Come fanno in fretta, i servi di chi sappiamo, a replicare a conferenze stampa o a comunicati ufficiali della Juve e degli juventini. E come sempre risultano inefficaci perché risposte inutili, false, faziose o semplicemente davvero imbarazzanti.

Di fronte a quello che ormai tutti hanno capito essere il vero sistema mafioso del calcio e di cui Moggi non fa parte – ahiloro – ecco l’amara verità che suona come una gaffe. Dice Abete che

la giustizia non è a uso e consumo di nessuno.

Si riferisce alle parole molto vibranti di Andrea Agnelli e di certo si riferisce alla conferenza stampa di Antonio Conte e dei suoi avvocati. In realtà queste parole, che non servirebbero in una situazione normale, sembrano proprio la conferma che così è: la giustizia sportiva è proprio a uso e consumo di qualcuno.
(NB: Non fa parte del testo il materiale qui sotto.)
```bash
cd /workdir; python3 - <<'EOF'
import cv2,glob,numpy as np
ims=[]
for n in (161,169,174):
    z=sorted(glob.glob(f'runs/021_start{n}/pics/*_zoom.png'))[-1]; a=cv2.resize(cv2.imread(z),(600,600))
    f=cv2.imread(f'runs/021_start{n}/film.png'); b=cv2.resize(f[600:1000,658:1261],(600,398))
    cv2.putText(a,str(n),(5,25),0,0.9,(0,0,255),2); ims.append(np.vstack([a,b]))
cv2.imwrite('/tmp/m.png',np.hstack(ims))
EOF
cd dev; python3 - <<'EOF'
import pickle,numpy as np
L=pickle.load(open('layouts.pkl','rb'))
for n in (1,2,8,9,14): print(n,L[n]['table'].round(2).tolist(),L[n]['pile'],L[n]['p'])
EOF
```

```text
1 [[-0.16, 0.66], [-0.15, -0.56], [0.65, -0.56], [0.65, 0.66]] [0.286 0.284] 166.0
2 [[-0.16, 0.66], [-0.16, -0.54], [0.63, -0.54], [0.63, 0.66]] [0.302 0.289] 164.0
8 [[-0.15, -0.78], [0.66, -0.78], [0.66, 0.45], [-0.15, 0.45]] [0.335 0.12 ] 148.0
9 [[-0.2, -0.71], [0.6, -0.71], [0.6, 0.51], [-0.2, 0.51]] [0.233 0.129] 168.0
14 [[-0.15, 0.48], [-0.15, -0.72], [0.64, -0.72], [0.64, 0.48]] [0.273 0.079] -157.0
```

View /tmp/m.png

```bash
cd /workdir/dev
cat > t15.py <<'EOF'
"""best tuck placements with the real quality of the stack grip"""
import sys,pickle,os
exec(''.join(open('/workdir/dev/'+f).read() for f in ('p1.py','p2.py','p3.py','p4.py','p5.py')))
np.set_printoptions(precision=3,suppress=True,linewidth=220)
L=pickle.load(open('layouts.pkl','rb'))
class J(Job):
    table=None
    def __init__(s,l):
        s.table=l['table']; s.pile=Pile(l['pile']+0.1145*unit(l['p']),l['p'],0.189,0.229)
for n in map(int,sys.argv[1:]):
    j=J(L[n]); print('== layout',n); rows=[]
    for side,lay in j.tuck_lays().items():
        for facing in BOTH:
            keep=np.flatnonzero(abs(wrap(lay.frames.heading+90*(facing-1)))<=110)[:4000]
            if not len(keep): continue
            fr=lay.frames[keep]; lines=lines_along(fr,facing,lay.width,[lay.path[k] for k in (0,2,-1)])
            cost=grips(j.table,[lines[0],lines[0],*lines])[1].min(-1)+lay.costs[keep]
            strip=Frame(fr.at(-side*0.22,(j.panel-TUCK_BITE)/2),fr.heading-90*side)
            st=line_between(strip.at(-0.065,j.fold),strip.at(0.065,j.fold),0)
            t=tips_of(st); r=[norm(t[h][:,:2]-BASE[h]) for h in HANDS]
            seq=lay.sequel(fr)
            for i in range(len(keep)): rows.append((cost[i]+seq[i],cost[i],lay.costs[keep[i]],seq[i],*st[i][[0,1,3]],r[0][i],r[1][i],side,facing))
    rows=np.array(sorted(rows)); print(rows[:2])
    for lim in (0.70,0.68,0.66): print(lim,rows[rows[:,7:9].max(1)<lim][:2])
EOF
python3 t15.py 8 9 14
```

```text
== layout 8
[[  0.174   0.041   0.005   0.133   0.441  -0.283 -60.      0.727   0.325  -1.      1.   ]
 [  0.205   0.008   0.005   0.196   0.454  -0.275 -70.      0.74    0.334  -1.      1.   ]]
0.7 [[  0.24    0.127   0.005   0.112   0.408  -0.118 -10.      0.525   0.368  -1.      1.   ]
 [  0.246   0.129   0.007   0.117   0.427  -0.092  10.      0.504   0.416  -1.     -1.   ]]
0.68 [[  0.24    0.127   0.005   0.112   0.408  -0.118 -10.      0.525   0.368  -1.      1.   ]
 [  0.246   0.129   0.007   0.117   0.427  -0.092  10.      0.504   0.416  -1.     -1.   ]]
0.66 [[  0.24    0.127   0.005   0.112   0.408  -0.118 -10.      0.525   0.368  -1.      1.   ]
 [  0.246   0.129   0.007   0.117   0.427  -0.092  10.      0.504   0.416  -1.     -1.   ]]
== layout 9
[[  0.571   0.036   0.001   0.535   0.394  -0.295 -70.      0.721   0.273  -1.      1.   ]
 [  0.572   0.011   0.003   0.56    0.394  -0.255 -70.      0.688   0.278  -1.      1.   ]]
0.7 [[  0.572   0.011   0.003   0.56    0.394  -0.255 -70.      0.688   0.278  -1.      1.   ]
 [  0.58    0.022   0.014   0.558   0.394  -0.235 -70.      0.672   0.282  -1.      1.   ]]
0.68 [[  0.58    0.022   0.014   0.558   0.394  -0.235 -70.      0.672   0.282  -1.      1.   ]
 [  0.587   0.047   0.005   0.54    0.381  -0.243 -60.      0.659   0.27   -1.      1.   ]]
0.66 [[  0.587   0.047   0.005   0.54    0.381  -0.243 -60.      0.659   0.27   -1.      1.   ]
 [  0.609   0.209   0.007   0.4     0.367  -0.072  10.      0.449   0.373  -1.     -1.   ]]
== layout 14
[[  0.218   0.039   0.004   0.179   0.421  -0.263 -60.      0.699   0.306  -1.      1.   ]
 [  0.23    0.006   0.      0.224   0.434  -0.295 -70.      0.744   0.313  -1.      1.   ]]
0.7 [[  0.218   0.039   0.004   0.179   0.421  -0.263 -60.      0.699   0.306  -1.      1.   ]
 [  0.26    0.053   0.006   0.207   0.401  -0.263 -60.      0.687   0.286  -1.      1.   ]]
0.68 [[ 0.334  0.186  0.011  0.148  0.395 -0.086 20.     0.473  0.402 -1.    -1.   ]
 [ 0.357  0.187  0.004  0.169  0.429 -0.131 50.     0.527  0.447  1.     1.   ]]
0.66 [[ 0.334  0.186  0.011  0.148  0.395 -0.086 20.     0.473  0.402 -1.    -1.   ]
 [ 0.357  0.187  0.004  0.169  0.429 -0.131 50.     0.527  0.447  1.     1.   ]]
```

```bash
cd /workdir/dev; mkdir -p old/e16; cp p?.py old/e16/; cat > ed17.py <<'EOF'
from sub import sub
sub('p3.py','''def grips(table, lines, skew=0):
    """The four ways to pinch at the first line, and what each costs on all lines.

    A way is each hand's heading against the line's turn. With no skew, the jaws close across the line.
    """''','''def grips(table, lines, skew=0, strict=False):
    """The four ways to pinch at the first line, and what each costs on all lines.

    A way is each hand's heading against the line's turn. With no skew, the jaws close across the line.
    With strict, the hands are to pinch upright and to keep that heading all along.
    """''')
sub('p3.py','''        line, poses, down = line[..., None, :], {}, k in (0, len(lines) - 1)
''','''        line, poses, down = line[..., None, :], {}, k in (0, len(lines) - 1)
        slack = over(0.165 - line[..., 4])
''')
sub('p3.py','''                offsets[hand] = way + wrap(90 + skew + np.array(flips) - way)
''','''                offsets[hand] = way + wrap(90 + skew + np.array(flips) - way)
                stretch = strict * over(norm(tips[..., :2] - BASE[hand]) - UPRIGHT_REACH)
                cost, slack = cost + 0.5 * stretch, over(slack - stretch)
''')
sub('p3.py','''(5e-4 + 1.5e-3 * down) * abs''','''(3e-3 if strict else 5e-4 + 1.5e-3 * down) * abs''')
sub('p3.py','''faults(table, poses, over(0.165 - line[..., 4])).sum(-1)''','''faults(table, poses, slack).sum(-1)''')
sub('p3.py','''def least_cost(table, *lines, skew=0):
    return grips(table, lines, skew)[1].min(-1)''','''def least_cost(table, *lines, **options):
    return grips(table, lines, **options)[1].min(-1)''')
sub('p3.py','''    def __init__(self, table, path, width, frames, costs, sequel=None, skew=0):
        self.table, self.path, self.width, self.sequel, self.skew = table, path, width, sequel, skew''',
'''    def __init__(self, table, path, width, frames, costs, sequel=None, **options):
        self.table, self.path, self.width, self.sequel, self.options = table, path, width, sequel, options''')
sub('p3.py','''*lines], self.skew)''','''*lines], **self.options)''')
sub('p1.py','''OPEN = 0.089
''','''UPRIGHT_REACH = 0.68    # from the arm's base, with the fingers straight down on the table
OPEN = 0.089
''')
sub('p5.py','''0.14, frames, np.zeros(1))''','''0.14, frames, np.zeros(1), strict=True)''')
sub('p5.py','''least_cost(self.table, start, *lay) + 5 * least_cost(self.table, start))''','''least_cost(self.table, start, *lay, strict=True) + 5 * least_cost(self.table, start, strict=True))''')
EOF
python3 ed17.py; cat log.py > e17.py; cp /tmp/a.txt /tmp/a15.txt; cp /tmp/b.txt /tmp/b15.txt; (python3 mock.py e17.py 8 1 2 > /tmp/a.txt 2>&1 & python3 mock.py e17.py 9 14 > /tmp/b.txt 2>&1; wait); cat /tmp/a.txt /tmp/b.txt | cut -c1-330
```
Di pochi, dei soliti noti. Così si evince dalle numerose situazioni in cui i milanesi (non solo milanisti, dunque) sono stati letteralmente e vergognosamente salvati, mentre i bianconeri sono stati massacrati senza prove o, per di più, con prove di segno contrario. E sempre negli anni vincenti, mai negli anni simpatici.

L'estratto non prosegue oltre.